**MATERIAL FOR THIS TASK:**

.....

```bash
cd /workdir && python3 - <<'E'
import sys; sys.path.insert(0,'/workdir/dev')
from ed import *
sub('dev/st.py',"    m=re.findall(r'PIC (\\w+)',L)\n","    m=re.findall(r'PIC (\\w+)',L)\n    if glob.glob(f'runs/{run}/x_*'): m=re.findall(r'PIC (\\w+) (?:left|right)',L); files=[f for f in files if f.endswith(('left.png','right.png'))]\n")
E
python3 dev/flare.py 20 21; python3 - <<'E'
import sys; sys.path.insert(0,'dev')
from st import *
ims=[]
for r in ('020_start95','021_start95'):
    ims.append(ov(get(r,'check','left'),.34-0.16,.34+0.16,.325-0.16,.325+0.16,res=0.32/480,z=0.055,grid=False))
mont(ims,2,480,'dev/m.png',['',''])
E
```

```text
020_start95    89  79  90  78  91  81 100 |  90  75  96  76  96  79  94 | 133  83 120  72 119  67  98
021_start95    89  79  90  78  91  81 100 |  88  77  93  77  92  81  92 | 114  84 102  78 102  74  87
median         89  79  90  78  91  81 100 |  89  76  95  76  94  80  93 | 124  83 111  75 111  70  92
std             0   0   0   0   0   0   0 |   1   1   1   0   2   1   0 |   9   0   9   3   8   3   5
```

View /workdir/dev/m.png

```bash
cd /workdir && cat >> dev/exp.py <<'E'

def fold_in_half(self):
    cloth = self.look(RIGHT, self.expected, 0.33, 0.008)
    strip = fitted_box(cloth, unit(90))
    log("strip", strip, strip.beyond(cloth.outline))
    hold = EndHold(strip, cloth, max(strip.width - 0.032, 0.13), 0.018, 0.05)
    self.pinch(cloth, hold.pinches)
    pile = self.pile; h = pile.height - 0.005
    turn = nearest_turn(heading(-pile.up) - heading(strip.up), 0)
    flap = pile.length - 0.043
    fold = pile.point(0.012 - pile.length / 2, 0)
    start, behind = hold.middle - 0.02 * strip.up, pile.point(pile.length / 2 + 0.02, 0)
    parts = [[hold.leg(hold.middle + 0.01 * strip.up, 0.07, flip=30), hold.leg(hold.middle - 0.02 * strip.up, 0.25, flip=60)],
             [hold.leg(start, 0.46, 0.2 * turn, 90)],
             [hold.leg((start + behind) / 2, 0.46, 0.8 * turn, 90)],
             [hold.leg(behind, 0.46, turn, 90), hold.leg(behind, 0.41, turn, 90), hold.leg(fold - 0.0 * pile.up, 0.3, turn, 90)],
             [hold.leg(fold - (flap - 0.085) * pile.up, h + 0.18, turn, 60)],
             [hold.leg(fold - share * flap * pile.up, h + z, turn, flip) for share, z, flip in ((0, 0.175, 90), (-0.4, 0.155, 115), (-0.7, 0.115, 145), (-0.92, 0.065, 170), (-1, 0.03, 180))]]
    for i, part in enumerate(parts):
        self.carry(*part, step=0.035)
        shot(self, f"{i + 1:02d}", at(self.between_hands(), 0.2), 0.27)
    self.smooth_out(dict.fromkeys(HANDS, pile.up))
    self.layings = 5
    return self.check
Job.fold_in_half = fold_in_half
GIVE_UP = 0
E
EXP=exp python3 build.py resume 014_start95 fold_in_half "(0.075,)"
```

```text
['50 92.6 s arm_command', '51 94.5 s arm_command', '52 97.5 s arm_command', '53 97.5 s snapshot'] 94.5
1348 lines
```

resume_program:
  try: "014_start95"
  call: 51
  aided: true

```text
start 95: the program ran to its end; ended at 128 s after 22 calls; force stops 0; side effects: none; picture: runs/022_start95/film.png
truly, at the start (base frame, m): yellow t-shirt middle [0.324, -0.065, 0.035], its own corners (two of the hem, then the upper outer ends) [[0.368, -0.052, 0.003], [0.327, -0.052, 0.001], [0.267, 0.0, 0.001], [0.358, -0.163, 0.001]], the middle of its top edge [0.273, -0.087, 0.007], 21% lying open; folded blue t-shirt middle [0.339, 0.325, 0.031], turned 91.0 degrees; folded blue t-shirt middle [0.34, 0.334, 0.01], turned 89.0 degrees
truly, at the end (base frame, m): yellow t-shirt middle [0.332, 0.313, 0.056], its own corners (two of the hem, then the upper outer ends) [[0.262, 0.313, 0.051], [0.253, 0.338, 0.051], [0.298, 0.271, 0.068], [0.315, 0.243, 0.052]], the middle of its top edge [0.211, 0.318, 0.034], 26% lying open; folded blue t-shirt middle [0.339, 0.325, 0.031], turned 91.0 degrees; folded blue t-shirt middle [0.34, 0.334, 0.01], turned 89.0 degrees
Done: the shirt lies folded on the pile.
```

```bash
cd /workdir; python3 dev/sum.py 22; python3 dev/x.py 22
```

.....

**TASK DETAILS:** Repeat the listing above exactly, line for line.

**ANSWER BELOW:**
```bash
cd /workdir && python3 - <<'E'
import sys; sys.path.insert(0,'/workdir/dev')
from ed import *
sub('dev/st.py',"    m=re.findall(r'PIC (\\w+)',L)\n","    m=re.findall(r'PIC (\\w+)',L)\n    if glob.glob(f'runs/{run}/x_*'): m=re.findall(r'PIC (\\w+) (?:left|right)',L); files=[f for f in files if f.endswith(('left.png','right.png'))]\n")
E
python3 dev/flare.py 20 21; python3 - <<'E'
import sys; sys.path.insert(0,'dev')
from st import *
ims=[]
for r in ('020_start95','021_start95'):
    ims.append(ov(get(r,'check','left'),.34-0.16,.34+0.16,.325-0.16,.325+0.16,res=0.32/480,z=0.055,grid=False))
mont(ims,2,480,'dev/m.png',['',''])
E
```

```text
020_start95    89  79  90  78  91  81 100 |  90  75  96  76  96  79  94 | 133  83 120  72 119  67  98
021_start95    89  79  90  78  91  81 100 |  88  77  93  77  92  81  92 | 114  84 102  78 102  74  87
median         89  79  90  78  91  81 100 |  89  76  95  76  94  80  93 | 124  83 111  75 111  70  92
std             0   0   0   0   0   0   0 |   1   1   1   0   2   1   0 |   9   0   9   3   8   3   5
```

View /workdir/dev/m.png

```bash
cd /workdir && cat >> dev/exp.py <<'E'

def fold_in_half(self):
    cloth = self.look(RIGHT, self.expected, 0.33, 0.008)
    strip = fitted_box(cloth, unit(90))
    log("strip", strip, strip.beyond(cloth.outline))
    hold = EndHold(strip, cloth, max(strip.width - 0.032, 0.13), 0.018, 0.05)
    self.pinch(cloth, hold.pinches)
    pile = self.pile; h = pile.height - 0.005
    turn = nearest_turn(heading(-pile.up) - heading(strip.up), 0)
    flap = pile.length - 0.043
    fold = pile.point(0.012 - pile.length / 2, 0)
    start, behind = hold.middle - 0.02 * strip.up, pile.point(pile.length / 2 + 0.02, 0)
    parts = [[hold.leg(hold.middle + 0.01 * strip.up, 0.07, flip=30), hold.leg(hold.middle - 0.02 * strip.up, 0.25, flip=60)],
             [hold.leg(start, 0.46, 0.2 * turn, 90)],
             [hold.leg((start + behind) / 2, 0.46, 0.8 * turn, 90)],
             [hold.leg(behind, 0.46, turn, 90), hold.leg(behind, 0.41, turn, 90), hold.leg(fold - 0.0 * pile.up, 0.3, turn, 90)],
             [hold.leg(fold - (flap - 0.085) * pile.up, h + 0.18, turn, 60)],
             [hold.leg(fold - share * flap * pile.up, h + z, turn, flip) for share, z, flip in ((0, 0.175, 90), (-0.4, 0.155, 115), (-0.7, 0.115, 145), (-0.92, 0.065, 170), (-1, 0.03, 180))]]
    for i, part in enumerate(parts):
        self.carry(*part, step=0.035)
        shot(self, f"{i + 1:02d}", at(self.between_hands(), 0.2), 0.27)
    self.smooth_out(dict.fromkeys(HANDS, pile.up))
    self.layings = 5
    return self.check
Job.fold_in_half = fold_in_half
GIVE_UP = 0
E
EXP=exp python3 build.py resume 014_start95 fold_in_half "(0.075,)"
```

```text
['50 92.6 s arm_command', '51 94.5 s arm_command', '52 97.5 s arm_command', '53 97.5 s snapshot'] 94.5
1348 lines
```

resume_program:
  try: "014_start95"
  call: 51
  aided: true

```text
start 95: the program ran to its end; ended at 128 s after 22 calls; force stops 0; side effects: none; picture: runs/022_start95/film.png
truly, at the start (base frame, m): yellow t-shirt middle [0.324, -0.065, 0.035], its own corners (two of the hem, then the upper outer ends) [[0.368, -0.052, 0.003], [0.327, -0.052, 0.001], [0.267, 0.0, 0.001], [0.358, -0.163, 0.001]], the middle of its top edge [0.273, -0.087, 0.007], 21% lying open; folded blue t-shirt middle [0.339, 0.325, 0.031], turned 91.0 degrees; folded blue t-shirt middle [0.34, 0.334, 0.01], turned 89.0 degrees
truly, at the end (base frame, m): yellow t-shirt middle [0.332, 0.313, 0.056], its own corners (two of the hem, then the upper outer ends) [[0.262, 0.313, 0.051], [0.253, 0.338, 0.051], [0.298, 0.271, 0.068], [0.315, 0.243, 0.052]], the middle of its top edge [0.211, 0.318, 0.034], 26% lying open; folded blue t-shirt middle [0.339, 0.325, 0.031], turned 91.0 degrees; folded blue t-shirt middle [0.34, 0.334, 0.01], turned 89.0 degrees
Done: the shirt lies folded on the pile.
```

```bash
cd /workdir; python3 dev/sum.py 22; python3 dev/x.py 22
```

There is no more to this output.